A lie, or perhaps a vain hope? I watched the slow rise and fall of his chest from my hideout, until his eyes popped open. I resisted the urge to melt back into the darkness of the bathroom. I couldn't read his expression as he patted the bed beside him.

I crept out, thoroughly embarrassed, both by my tantrum, and by my very presence. I should have just collected my dress, gotten dressed, and left. It probably would have been more comfortable to leave quietly than to have whatever conversation now awaited me.

I perched on the edge of the bed, and looked down at my hands. He didn't speak, and neither did I. I felt this terrible, horrible foreboding, like I was watching a storm roll in, and all at once the winds died and silence fell, and I knew the tornado would swirl from the sky at any moment. I knew whoever spoke first would likely be ending what had been the best relationship I'd ever had. I didn't want it to be me.

Finally, the quiet became too much to bear. "I'm sorry," I said, and was quite happy that I didn't sound nearly as broken as I felt. I didn't know what else I should say.

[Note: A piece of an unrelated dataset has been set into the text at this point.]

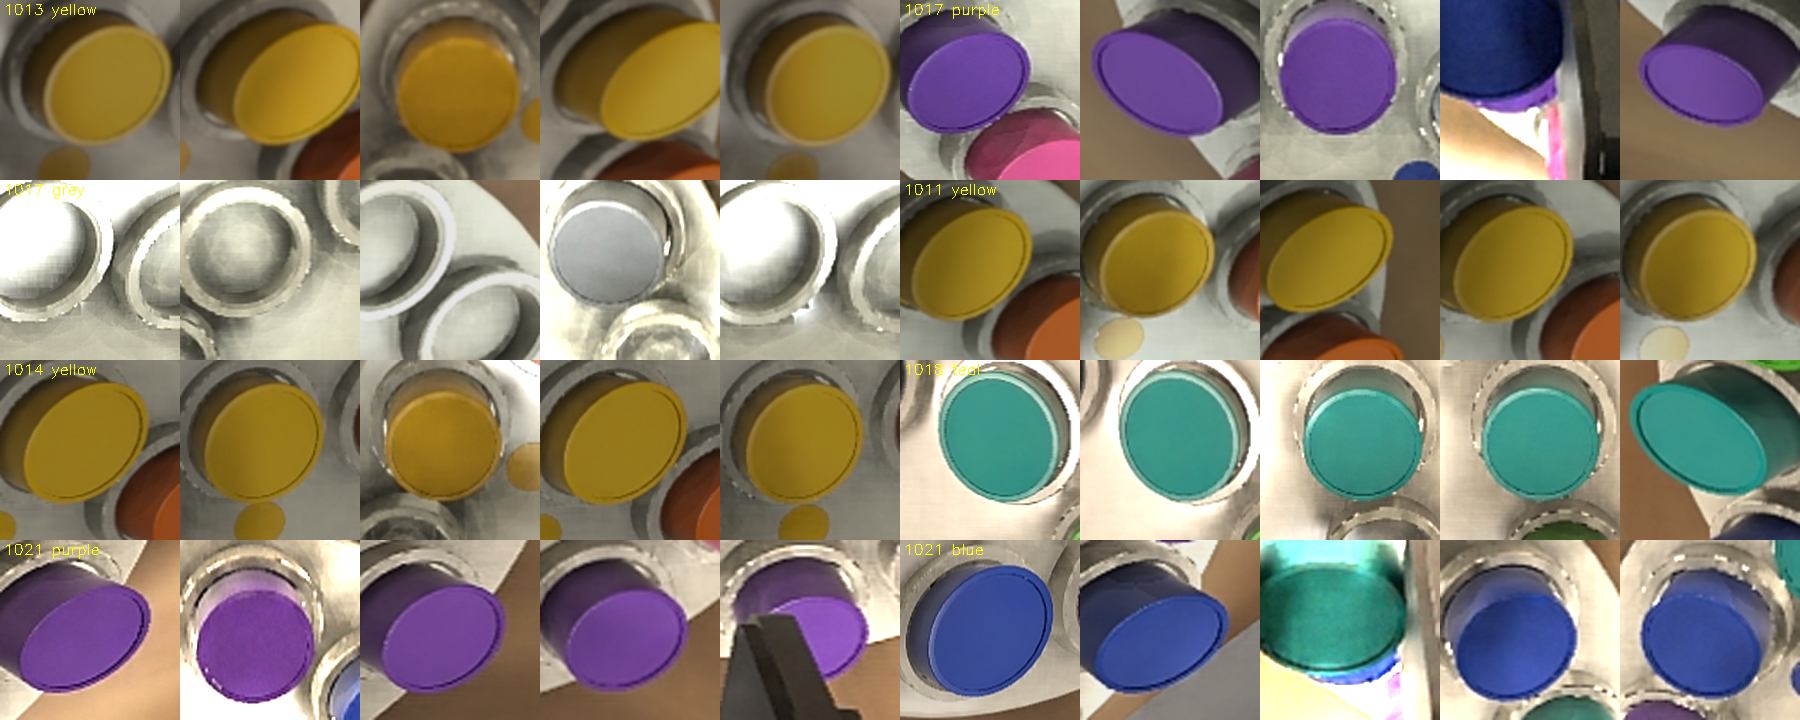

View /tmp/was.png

"I love you." He said quietly, and my mind echoed 'But? But?'. But no 'but' came.

I rubbed my face, acutely aware of my rounded freckled shoulders, my fat arms, my 'unhealthy pallor'. "Why?" I asked. I heard him sigh, but I didn't look up.

"I love that you sat through dinner and didn't say what I'm sure you were thinking to my mother. I appreciate you showing her that kind of respect, even though you weren't shown much of it tonight. And Mami and I, we're going to have a conversation about that, trust me."

I picked at my nails, my fingers, my palms.

"I love your voice. I love that you don't sound like a New Yohkah. I love that you can fall into that incredibly sexy drawl at the drop of a hat. I love that you work as hard as you do. I know you hate your job sometimes, but not a one of your patients would ever know it. I've watched you, you know, a dozen times. Last Tuesday, waiting for you at lunch. When that old woman stopped you when you walked into the cafeteria. I know you were running on about two hours of sleep on a twelve hour shift, you hadn't eaten since the day before and you just needed a break. But when she stopped you, you smiled - God, I love your smile - and you talked to her about her daughter, about getting in touch with an insurance provider, and you offered to help with her knitting. I fell a little harder for you then.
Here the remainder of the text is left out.